The Deep News - September 2019



27th September 2019

We are pleased to host a fascinating collection of sawfish rostra from the Horniman Museum and Gardens, London. This is part of the ‘Object in Focus’ project funded by the Arts Council England, with the aim of improving public access to collections.

The display will be with us from 27 September 2019 to 1 April 2020 and highlights the current threats to the five recognised species of sawfish and their decline including fishing and environmental changes which are having a significant impact on sawfish numbers leading to them all being listed as Endangered or Critically Endangered on the IUCN Red List (International Union for Conservation of Nature).

Learn more about the Citizen Science Project ‘See a Saw’ with the aim of locating as many sawfish specimens around the world to create a clearer picture of historical sizes, numbers and geographical ranges.



25th September 2019

The top floor of Hull Royal Infirmary is now vibrant with colour and images of marine life. The highest part of the tower block is where the poorliest children in the area are provided with medical care and support, and this week it received a beautiful facelift. Sue Stephenson, the High Sheriff of East Riding of Yorkshire and WISHH Charity Chairman, officially unveiled the new look Coral Ward 130 after £6,500 was raised through the WISHH charity to enhance the ward environment.

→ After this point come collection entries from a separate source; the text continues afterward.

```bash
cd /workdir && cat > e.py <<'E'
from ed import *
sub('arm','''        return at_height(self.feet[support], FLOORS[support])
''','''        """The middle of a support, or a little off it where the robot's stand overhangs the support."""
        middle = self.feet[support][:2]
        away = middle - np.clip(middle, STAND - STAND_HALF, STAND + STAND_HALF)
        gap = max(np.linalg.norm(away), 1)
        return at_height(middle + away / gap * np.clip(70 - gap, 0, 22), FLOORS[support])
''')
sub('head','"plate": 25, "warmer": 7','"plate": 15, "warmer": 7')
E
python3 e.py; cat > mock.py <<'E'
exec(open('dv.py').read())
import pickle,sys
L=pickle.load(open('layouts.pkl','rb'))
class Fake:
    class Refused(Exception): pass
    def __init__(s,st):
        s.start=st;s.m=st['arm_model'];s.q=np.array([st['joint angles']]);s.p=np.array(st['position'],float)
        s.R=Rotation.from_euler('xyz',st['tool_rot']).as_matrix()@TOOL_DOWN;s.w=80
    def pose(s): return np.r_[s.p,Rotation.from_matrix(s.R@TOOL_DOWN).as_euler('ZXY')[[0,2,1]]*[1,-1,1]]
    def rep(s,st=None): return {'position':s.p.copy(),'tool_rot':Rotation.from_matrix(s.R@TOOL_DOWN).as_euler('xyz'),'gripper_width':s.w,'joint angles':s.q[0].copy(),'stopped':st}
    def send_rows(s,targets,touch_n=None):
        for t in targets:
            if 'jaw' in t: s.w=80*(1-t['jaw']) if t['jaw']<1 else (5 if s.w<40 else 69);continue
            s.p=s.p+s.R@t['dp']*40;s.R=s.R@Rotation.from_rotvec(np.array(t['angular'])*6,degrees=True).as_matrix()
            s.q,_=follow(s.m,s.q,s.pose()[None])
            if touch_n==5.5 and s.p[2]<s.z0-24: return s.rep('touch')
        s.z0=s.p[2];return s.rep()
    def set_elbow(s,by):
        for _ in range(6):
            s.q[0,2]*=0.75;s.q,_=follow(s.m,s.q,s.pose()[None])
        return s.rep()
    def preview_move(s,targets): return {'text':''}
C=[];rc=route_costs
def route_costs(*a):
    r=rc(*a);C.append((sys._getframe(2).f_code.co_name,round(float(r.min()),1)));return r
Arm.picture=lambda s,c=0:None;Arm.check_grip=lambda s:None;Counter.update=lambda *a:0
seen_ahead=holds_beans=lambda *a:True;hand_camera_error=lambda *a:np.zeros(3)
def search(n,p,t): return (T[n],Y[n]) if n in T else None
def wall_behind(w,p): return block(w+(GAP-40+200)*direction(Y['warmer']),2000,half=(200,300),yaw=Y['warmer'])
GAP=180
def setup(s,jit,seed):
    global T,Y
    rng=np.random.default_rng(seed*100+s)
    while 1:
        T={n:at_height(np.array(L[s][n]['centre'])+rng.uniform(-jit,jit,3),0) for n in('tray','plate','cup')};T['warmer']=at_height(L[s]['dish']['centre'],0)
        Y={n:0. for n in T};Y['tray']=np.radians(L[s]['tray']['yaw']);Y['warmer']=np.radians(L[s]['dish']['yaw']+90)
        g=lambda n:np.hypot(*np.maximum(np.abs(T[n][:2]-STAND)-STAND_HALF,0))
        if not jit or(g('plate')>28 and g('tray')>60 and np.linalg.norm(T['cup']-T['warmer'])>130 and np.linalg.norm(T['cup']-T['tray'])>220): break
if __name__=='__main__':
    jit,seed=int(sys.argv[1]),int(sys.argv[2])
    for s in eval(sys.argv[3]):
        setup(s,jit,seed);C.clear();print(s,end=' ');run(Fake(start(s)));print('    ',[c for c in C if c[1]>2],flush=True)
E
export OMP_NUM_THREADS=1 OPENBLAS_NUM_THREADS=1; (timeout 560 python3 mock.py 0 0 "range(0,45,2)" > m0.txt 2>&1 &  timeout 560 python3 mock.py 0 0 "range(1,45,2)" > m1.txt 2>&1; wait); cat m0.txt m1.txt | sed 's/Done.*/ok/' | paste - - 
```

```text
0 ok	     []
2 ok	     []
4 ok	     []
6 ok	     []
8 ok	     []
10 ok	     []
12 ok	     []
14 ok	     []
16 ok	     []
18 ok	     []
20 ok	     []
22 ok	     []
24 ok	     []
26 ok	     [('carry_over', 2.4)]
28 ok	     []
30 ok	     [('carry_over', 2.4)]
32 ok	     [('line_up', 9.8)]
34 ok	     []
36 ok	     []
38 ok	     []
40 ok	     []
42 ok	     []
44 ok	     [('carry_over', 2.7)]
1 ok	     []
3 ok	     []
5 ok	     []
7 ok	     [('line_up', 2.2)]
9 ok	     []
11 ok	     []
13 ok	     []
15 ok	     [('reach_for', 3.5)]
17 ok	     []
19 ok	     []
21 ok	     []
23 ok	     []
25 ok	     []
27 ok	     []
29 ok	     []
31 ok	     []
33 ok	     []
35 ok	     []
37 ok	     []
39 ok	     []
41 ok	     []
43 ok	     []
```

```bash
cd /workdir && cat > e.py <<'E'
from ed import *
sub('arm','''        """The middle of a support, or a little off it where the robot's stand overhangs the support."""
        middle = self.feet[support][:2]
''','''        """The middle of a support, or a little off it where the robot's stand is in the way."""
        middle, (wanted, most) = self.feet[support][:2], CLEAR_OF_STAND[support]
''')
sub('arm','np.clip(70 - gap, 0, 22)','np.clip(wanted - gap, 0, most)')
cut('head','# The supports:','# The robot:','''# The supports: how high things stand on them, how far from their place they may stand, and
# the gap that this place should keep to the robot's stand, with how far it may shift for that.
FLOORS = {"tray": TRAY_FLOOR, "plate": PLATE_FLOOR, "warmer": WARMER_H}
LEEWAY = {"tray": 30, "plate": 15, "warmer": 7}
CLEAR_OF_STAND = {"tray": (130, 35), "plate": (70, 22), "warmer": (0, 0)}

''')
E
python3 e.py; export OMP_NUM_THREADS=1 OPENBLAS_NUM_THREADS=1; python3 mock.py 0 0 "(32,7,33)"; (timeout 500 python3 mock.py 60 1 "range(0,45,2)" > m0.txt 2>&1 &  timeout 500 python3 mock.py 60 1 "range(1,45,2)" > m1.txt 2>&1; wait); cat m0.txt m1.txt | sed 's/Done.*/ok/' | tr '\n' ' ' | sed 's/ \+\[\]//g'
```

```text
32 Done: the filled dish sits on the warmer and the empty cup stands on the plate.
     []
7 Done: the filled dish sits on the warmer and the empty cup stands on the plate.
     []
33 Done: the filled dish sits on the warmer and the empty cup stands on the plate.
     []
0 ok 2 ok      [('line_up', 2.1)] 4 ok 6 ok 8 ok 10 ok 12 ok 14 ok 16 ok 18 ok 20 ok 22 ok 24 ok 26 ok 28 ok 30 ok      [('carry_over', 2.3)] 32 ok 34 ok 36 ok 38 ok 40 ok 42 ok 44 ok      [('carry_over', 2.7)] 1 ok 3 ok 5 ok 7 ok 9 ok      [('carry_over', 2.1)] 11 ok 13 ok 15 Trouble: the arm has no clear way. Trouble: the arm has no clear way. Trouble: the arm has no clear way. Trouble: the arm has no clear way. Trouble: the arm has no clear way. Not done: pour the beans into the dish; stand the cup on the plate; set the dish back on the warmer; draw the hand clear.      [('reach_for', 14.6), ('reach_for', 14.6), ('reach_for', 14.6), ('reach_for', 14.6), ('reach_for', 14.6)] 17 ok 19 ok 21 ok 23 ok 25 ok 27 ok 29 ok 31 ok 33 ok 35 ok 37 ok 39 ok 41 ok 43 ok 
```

As a result of incredible public generosity together with support from the AMB Charitable Trust and funding as part of the Trusts Arts Strategy; woodwork has been painted in calming blue and pastel colours and members of Ward 130 staff have worked alongside the team at The Deep to create aquatic inspired artwork, including dolphins and penguin transfers to reflect the city’s fishing history and the success of The Deep. Those cubicles used by older children are brightly decorated and have sunflowers and trees incorporated into their designs.

The playroom, corridors and treatment rooms have also being decorated and our own fish tunnel created as a result of the amazing support received improving the overall ward environment.

High Sheriff, Sue Stephenson said; “This art project has created a bold, bright, beautiful, magical, underwater kingdom for children who have come into the hospital. The parents and children who I spoke to love it, and staff say it is a wonderful distraction for children undergoing treatment.

“Huge thanks go to the ward staff for their vision along with the team at the Deep and supporters who backed this campaign, without whose help this couldn’t have happened”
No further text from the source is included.